Google's reliable presence is woven so tightly into our daily experience of the Web that its infrequent failures feel like seismic events. What? Some Google service doesn't respond? Has there been a rupture in the space-time continuum?

Thankfully, Google downtimes are brief, and so rare that bloggers take screen-captures of the events and post them like souvenirs. But when they do happen, they offer us brief flashbacks to something that now seems unthinkable -- a Google-less Web.

In fact, of course, we lived for years online without any Google at all. In 1998 Google was actually a latecomer, an upstart on a Web that had already grown crowded with services that promised to guide you through the online jungle. Conventional wisdom had it that Web search had fully evolved: The technology was as advanced as it could be; the market was boring and mature; opportunity lay elsewhere. Hah!

I first stumbled on Google almost exactly a decade ago, in autumn of 1998, and it changed my work life. I itched to tell my readers what I'd found: Google was fast. It gave better search results than any of its better-established competition. But, most important of all, it was -- as T.E. Lawrence says of the desert in "Lawrence of Arabia" -- clean. Its Zen-like starting page, then as now, consisted of little more than an empty search box. Stratospheric dot-com bubble market valuations had pushed a multitude of "portals" to overload their home pages with theoretically cash-generating distractions; in such an environment, Google's willingness to stay focused was both a relief and a revelation.

Google's ascent ever since has been breathtaking -- first as a delightfully usable tool for everyday Web users, then as a money machine profiting from an effective new model of unobtrusive online advertising, and finally today as a dominant industry force promoting a new computing paradigm centered on the Web rather than the desktop personal computer.

Google has covered a lot of ground in a decade. But the company's ambition, as encapsulated in its famous mission statement, reaches way farther. Google's goal -- "to organize the world's information and make it universally accessible and useful" -- has taken it far afield from the simple search box, into e-mail and word processing services, video sharing and book scanning, global satellite imaging and social networking software.

The story of these efforts, Google's early stabs at making good on its lofty mission, is the focus of Randall Stross' new "Planet Google: One Company's Audacious Plan to Organize Everything We Know." Stross, author of books about Microsoft and the venture capital business and a columnist for the Sunday New York Times business section, wisely avoids retreading too much of the basic Google saga already well chronicled by John Battelle in "The Search" (and likely to be covered again by the estimable Steven Levy in his next book, too).
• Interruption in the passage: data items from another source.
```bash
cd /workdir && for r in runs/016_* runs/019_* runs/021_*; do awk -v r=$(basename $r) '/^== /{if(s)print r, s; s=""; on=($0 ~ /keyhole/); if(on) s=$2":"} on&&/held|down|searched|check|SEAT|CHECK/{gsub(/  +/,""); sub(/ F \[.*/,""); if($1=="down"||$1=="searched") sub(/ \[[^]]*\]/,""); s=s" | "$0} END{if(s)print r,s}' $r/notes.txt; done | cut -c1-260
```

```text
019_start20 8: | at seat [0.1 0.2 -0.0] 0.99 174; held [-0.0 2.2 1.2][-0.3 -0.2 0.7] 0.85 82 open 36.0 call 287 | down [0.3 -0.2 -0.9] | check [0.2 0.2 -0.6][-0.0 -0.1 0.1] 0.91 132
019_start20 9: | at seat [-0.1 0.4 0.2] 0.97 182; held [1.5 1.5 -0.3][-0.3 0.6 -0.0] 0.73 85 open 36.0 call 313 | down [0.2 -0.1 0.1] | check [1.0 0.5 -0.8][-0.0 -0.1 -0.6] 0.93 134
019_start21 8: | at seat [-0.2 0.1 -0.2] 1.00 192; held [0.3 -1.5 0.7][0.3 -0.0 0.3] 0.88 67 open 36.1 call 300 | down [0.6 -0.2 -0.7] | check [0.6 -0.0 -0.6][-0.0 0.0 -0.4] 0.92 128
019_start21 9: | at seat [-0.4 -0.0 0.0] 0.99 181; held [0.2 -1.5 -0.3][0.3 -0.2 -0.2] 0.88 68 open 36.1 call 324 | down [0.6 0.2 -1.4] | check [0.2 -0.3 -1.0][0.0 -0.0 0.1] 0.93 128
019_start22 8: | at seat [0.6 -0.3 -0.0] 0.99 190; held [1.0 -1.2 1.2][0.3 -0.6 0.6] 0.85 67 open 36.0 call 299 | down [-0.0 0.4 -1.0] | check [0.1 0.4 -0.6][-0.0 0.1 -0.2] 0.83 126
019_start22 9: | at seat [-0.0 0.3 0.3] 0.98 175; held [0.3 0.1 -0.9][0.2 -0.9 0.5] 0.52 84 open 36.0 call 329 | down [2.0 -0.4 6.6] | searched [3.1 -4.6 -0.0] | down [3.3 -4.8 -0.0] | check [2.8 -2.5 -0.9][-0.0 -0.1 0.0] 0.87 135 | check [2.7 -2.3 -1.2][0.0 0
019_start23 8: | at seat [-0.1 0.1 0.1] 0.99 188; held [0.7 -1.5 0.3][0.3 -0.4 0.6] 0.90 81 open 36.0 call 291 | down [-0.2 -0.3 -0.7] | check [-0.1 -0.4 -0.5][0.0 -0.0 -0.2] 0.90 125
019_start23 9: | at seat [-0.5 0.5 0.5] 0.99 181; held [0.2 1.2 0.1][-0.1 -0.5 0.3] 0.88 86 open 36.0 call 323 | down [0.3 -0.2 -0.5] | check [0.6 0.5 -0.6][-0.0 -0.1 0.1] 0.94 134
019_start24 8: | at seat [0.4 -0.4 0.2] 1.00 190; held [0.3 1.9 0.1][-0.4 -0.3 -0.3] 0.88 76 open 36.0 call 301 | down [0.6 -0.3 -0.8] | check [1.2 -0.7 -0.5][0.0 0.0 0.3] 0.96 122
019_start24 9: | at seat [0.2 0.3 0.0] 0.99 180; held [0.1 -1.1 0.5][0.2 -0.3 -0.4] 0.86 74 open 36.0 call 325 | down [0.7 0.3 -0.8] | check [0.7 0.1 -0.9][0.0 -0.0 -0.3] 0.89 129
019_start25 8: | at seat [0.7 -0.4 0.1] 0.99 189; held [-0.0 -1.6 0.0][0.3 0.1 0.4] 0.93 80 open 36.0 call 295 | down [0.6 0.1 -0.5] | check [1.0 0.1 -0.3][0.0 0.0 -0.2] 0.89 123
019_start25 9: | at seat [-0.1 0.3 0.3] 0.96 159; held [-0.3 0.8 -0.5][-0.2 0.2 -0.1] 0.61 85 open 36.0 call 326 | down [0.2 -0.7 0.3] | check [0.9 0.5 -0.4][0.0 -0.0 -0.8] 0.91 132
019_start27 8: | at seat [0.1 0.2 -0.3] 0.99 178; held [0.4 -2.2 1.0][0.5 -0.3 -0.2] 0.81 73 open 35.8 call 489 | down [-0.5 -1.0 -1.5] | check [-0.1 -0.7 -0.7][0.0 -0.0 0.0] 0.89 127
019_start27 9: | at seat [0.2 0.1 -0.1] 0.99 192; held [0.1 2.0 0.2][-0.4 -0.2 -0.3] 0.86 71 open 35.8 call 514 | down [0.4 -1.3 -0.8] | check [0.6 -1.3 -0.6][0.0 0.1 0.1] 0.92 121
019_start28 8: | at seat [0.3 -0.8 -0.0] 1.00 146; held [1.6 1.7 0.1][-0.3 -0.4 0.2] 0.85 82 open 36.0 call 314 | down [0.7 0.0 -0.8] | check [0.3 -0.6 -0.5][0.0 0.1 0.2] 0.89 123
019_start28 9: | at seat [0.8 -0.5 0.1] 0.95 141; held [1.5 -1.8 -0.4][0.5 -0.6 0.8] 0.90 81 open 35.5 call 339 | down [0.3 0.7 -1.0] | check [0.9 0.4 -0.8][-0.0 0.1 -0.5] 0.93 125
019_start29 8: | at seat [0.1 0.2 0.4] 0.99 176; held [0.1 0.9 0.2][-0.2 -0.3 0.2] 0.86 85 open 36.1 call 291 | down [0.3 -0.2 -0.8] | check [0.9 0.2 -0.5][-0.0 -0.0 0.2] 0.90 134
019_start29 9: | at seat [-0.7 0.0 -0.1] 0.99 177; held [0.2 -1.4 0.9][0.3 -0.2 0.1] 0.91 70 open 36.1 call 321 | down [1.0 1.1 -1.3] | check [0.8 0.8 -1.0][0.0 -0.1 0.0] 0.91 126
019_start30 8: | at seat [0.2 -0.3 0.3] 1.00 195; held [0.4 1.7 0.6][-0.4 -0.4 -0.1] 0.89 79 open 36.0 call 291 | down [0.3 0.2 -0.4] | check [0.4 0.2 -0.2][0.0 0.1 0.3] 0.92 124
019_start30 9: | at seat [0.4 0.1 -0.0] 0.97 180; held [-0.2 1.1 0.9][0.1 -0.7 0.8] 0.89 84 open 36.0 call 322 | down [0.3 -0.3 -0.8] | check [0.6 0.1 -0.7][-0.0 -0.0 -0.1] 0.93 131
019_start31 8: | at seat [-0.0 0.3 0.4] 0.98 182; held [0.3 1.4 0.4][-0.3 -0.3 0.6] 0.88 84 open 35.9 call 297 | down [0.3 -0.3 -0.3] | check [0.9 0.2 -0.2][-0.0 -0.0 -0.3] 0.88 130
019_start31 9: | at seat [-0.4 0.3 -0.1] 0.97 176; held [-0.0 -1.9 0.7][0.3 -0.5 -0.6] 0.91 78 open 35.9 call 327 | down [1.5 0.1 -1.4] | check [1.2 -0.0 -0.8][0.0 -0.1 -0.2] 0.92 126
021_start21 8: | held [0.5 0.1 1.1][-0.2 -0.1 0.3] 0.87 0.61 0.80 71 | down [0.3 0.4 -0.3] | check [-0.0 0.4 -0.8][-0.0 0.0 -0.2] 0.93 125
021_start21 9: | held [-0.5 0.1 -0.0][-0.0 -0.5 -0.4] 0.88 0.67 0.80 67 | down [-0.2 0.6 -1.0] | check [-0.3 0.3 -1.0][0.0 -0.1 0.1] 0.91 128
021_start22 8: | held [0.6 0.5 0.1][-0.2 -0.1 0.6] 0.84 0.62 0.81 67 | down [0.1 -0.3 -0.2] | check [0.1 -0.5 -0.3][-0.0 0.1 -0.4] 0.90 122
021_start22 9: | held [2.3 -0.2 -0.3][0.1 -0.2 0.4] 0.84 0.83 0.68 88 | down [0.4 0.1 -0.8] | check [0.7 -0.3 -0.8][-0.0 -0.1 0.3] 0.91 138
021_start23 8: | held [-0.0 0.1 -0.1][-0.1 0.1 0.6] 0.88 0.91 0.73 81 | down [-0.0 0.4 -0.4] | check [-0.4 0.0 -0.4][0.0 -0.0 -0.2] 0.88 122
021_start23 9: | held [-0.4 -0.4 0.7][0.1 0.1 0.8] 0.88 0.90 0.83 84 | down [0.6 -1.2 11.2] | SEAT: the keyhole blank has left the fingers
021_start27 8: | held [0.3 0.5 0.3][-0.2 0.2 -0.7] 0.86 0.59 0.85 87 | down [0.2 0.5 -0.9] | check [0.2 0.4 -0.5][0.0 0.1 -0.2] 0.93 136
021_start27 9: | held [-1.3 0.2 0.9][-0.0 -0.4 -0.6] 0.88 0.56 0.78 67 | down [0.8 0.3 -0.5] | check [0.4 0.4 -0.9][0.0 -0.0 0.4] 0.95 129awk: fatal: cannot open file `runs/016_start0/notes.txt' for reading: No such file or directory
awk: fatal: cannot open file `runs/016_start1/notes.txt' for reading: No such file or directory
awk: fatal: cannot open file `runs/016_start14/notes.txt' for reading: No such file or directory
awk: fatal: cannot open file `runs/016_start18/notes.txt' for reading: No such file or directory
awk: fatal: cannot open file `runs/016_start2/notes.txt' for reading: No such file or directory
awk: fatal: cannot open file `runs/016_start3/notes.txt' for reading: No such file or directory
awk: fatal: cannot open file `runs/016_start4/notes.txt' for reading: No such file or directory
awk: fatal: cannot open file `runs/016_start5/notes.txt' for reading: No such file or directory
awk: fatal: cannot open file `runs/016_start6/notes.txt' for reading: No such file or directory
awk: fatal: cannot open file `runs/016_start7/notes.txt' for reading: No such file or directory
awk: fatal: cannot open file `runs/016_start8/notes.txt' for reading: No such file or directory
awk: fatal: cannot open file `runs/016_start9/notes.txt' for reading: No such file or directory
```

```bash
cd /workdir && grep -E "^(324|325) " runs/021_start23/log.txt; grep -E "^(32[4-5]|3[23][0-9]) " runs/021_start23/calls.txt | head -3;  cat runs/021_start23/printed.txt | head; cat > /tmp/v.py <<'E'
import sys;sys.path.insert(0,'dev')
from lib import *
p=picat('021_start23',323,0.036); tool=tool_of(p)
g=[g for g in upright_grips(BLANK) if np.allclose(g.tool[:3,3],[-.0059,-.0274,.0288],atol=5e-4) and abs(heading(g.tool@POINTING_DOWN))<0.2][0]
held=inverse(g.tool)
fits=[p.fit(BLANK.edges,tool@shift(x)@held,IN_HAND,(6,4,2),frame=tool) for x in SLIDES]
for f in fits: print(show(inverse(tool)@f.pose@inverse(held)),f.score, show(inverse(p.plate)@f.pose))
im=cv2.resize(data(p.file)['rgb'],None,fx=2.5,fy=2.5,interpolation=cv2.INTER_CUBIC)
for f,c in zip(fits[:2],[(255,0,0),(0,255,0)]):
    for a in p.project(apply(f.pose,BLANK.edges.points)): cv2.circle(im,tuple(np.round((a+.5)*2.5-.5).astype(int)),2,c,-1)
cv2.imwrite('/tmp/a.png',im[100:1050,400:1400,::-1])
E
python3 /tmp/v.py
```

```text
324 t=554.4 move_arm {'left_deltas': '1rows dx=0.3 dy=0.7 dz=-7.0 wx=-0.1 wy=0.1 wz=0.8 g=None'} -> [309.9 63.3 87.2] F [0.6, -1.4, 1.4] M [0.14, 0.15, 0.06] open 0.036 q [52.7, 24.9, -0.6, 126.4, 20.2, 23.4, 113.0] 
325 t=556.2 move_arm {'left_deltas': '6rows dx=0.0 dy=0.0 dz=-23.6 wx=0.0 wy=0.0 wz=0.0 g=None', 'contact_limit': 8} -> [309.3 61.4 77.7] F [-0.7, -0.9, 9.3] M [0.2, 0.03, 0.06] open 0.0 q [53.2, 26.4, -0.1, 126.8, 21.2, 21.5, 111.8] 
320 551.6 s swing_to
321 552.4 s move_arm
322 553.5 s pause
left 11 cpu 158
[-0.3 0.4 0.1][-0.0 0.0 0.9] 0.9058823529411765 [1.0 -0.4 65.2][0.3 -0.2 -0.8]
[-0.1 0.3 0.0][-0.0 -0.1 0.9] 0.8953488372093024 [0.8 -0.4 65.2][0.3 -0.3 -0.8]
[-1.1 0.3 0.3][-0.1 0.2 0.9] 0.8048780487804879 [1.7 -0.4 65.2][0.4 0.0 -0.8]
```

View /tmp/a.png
Instead, Stross fills in the blank spots on our map of Google's story, assembling a panorama of the company's fitful struggle to expand its search franchise into other realms.

These turn out, surprisingly, to be more haphazard and opportunistic than calculated and planned. Google is, famously, a company built by computer scientists and engineers who value precision and good data. The search engine itself operates largely untouched by direct human intervention; coders tune the algorithm but don't mess with the results. The "algorithms uber alles" approach turned out to be ideal both for Web search and for the text-ad business Google built on top of search. But as the company began moving farther out into the world beyond the server farm, it often found itself stymied by messy human considerations beyond most algorithms' grasp.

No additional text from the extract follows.